The Optimize Rulesets task allows you to modify and consequently improve the generation of predictive rules through a series of constraints.
you must have created a flow;
the required datasets must have been imported into the flow;
a task has generated a ruleset in the flow.
Drag the Optimize Ruleset task onto the stage.
Connect a task, which contains the ruleset you want to modify, to the new task.
Double click the Optimize Ruleset task.
In the Options tab, configure the options as described in the table below.
Save and compute the task.
Optimize Ruleset Options
Maximum number of rules
Specify the overall maximum number of rules for the dataset. By default no limitations are imposed.
Maximum number of conditions
Specify the maximum number of conditions that any rule in the final dataset can contain.
A lower threshold can improve the readability of rules. By default no limitations are imposed.
Minimum precision value (%)
Specify the minimum percentage of precision that a rule must have.

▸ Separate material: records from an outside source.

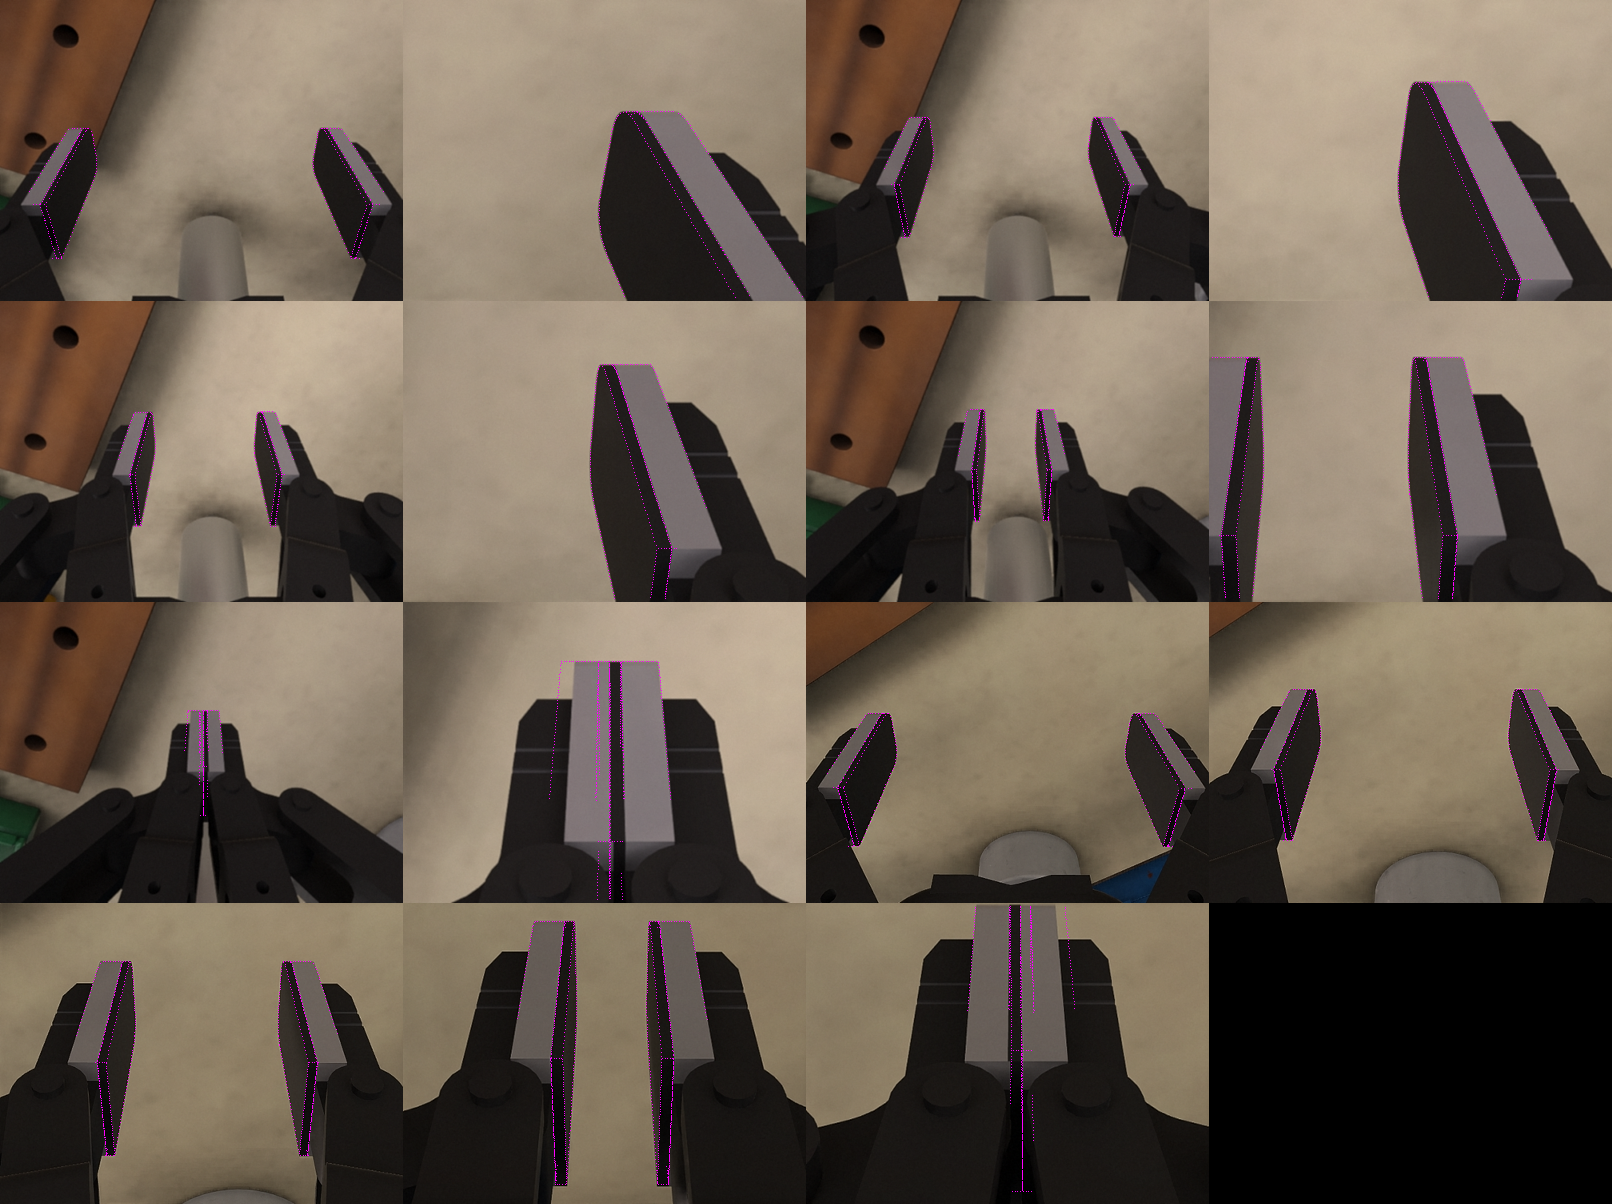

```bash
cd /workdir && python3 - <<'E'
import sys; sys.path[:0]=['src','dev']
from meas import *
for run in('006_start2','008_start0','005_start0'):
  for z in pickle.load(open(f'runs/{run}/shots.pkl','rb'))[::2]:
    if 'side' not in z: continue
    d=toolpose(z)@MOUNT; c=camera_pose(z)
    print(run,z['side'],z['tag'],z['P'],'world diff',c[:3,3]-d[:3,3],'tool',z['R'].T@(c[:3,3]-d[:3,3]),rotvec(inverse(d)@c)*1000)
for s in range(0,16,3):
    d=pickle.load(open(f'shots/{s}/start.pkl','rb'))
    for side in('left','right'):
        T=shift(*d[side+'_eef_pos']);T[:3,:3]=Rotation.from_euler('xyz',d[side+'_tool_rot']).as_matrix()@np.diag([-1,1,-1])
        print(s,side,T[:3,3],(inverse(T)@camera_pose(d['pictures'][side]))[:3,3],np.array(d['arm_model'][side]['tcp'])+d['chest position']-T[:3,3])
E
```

Precision is defined as the ratio between the number of patterns of the correct class covered by the rule and the total number of covered patterns.
A lower threshold can improve the quality of rules. By default no limitations are imposed.
Maximum rule error (%)
Specify the maximum error (in percentage) that a rule can score. The absolute or relative error is considered according to the whether the Consider relative error instead of absolute option is checked or not.
The error is defined as the ratio between the number of patterns belonging to an incorrect class, which are nonetheless covered by the rule and the total number of covered patterns.
A lower threshold can improve the accuracy of the rules. By default, no limitations are imposed.
Minimum covering value (%)
Specify the minimum percentage of covering that each rule in the final dataset must have.
Covering is defined as the fraction of patterns belonging to the correct class that are covered by the rule.
Minimum condition error (%)
Sets the minimum error value for each condition in each rule in the final dataset.
Aggregate data before processing
If selected, identical patterns are aggregated and considered as a single pattern during the training phase.
Consider relative error instead of absolute
Specify whether the relative or absolute error must be considered.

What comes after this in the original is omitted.